[EM] pairwise, fairness, and information content
Craig Carey
research at ijs.co.nz
Thu Aug 15 16:46:01 PDT 2002
Solving a 2 candidate election without use of pairwise comparing.
|(b0/(a0+b0) < q) implies (B wins)
> q
...
|Just to use P1. The candidate under consideration is A:
The same result follows from P2 with no algebra.
| 1st 2nd
|A a0 a0 - u*(1-v)
|AB ab ab - u*v
|B b0 b0 + t + u*(1-w)
|BA ba ba - t + u*w
|
|Define: b=b0+ba, a=a0+ab. A usual case has p=1/2.
|
|(For all a0,ab,b0,ba,t,u,v,w) [
| ((0<=t<=b)(0<=u<=a)(0<=v<=1)(0<=w<=1)) implies
| [A loses the 1st .implies. A loses the 2nd] ]
That constraint, "0<=t<=b" is wrong. Instead it ought be
"0<t", or "0<=t<ba". The first of the 2 seems OK.
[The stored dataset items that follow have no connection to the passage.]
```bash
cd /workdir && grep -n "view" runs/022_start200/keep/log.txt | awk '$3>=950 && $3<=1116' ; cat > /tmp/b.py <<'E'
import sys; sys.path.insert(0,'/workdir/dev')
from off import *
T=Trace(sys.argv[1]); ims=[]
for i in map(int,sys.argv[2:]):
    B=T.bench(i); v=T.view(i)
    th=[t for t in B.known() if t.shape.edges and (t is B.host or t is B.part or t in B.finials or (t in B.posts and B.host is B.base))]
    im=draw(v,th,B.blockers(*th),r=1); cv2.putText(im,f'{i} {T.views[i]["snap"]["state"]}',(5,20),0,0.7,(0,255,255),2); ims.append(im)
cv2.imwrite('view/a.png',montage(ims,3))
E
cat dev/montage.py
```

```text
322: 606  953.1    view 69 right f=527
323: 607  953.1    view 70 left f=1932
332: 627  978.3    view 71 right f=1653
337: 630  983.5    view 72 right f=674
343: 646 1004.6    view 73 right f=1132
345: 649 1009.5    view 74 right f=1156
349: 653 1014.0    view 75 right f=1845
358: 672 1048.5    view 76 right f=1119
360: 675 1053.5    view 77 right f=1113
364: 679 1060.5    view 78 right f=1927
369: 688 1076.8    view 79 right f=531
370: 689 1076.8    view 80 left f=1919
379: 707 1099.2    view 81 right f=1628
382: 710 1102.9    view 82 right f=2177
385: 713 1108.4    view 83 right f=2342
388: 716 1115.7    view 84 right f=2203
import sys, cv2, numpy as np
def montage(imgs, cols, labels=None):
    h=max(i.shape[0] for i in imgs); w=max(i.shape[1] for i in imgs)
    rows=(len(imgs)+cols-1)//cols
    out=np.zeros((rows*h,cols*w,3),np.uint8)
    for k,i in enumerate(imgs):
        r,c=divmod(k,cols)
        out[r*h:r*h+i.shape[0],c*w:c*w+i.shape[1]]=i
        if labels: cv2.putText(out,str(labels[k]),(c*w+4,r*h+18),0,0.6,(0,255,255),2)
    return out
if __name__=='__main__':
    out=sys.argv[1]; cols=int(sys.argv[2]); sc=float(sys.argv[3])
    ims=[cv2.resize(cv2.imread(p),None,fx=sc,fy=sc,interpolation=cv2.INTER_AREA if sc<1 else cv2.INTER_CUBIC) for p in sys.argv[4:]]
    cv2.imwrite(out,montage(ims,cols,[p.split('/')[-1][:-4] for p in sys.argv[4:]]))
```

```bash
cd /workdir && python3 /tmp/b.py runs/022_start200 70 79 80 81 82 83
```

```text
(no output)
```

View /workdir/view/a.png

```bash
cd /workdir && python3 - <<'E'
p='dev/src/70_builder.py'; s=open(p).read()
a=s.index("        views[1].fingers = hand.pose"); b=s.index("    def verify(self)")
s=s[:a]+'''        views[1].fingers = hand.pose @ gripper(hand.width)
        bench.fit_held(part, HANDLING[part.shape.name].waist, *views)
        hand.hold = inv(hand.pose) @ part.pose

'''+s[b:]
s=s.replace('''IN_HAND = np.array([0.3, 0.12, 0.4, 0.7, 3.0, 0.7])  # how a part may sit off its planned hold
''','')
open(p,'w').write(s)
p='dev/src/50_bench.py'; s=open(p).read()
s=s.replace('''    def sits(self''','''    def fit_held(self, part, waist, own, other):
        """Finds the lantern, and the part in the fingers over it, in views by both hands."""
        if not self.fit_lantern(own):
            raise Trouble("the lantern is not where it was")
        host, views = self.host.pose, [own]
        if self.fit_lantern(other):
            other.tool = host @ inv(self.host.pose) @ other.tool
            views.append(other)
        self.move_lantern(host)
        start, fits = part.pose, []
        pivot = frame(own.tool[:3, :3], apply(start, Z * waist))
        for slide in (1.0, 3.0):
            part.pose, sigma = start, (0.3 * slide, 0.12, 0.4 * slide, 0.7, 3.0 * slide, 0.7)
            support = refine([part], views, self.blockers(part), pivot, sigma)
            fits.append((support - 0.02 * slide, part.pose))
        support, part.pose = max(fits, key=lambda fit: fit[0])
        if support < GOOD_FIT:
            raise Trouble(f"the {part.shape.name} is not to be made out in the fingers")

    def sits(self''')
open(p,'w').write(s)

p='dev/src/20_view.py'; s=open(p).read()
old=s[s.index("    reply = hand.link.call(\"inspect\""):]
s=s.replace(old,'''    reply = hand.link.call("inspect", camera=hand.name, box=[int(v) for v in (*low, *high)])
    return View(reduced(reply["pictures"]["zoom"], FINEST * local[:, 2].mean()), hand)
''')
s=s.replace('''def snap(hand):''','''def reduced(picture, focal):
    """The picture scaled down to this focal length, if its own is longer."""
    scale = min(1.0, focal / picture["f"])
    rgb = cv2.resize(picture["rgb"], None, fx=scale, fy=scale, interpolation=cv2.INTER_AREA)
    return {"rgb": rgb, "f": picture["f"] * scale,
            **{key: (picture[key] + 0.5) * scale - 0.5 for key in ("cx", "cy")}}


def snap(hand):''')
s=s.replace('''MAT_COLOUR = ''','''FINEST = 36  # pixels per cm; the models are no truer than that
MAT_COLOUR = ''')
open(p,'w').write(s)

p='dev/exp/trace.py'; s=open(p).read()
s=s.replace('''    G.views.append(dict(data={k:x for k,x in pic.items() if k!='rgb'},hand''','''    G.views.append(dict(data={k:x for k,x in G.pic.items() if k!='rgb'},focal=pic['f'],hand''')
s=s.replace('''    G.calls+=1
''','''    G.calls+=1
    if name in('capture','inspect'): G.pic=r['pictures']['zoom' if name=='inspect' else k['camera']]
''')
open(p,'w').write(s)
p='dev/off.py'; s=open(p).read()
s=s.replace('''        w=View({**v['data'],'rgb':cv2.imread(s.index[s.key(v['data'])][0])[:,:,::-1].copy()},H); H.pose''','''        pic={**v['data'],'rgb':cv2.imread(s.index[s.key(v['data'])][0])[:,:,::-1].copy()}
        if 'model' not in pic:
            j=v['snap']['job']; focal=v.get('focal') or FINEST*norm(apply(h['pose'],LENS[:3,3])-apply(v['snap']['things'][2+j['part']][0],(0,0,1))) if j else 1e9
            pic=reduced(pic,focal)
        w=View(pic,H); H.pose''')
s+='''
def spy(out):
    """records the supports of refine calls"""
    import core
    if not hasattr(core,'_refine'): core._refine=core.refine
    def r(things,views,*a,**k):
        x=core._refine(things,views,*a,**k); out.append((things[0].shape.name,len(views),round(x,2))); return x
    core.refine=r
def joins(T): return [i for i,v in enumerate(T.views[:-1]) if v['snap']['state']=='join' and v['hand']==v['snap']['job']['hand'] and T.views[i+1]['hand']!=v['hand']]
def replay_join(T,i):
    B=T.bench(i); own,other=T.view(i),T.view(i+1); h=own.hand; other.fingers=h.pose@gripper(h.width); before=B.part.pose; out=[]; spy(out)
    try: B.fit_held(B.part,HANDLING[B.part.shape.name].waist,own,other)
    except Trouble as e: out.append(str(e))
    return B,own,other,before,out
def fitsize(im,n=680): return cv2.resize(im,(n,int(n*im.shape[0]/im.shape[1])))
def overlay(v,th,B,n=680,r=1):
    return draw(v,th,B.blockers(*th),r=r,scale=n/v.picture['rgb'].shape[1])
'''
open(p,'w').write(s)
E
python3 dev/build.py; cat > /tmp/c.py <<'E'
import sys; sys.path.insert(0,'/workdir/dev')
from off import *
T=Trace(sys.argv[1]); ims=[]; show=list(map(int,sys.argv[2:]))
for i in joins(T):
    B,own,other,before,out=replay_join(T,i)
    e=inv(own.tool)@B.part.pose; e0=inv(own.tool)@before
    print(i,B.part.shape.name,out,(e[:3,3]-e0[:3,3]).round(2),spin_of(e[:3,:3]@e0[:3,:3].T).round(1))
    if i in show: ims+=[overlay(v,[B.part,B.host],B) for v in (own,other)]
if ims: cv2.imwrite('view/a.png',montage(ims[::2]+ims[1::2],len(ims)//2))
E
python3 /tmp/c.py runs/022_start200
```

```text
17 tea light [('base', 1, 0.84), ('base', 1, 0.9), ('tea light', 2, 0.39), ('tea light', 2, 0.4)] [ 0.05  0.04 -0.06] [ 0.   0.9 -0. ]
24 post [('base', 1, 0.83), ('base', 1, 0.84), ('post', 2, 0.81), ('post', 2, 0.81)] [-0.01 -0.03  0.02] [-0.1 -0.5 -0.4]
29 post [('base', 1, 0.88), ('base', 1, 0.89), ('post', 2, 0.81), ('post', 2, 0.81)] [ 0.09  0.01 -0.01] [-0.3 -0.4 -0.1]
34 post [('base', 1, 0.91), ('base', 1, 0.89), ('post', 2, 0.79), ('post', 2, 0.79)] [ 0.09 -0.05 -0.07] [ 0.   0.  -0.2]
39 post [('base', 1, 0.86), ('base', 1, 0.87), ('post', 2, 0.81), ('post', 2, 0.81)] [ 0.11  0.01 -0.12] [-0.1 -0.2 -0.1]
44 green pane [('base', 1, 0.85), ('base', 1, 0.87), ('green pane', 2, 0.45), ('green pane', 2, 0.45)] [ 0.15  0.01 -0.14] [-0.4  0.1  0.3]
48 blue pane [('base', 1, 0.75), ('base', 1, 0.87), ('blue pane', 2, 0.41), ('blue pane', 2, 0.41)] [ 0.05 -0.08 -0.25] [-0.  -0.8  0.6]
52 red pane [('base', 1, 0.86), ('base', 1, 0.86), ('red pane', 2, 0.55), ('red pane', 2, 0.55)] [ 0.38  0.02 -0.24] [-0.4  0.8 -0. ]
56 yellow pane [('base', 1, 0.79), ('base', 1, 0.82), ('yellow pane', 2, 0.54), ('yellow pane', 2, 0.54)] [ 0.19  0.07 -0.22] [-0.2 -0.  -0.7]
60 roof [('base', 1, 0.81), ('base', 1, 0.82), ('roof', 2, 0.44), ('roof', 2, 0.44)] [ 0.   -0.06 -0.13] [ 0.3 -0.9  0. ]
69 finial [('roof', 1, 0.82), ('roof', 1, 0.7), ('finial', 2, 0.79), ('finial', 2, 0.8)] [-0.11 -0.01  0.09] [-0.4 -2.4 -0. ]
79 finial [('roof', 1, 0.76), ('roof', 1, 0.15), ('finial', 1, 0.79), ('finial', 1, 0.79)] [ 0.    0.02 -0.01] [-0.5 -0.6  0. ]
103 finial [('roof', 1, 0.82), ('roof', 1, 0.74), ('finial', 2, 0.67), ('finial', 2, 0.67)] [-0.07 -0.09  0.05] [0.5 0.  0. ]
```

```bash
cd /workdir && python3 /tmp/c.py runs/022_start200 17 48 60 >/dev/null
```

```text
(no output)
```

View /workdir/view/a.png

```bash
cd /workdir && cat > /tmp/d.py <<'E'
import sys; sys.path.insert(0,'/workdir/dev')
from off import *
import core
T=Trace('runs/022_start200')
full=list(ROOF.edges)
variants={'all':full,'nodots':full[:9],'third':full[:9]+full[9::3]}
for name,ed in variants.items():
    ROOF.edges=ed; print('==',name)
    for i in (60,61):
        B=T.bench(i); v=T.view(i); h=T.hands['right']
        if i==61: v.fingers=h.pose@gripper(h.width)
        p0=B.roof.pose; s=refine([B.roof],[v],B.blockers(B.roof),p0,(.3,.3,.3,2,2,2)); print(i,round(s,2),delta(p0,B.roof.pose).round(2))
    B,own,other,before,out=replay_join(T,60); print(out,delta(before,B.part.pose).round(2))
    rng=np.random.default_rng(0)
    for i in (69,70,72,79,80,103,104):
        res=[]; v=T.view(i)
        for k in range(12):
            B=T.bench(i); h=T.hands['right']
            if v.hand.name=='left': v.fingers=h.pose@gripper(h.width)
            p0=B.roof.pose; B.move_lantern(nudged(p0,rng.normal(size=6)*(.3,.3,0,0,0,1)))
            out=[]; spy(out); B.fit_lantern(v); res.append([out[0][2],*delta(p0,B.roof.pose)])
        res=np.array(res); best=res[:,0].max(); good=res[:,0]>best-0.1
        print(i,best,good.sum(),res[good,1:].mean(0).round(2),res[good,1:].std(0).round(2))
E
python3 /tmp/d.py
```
See, no use of the number of winners. Yet at this list the persons that
write tend to restrict the number of winners to be 1, when it seems far
from obvious how the mathematics of fairness for voters and candidates,
would lead to that. E.g. Richard writes about pairwise comparing but
not how to untangle graphs showing 20 or more winners.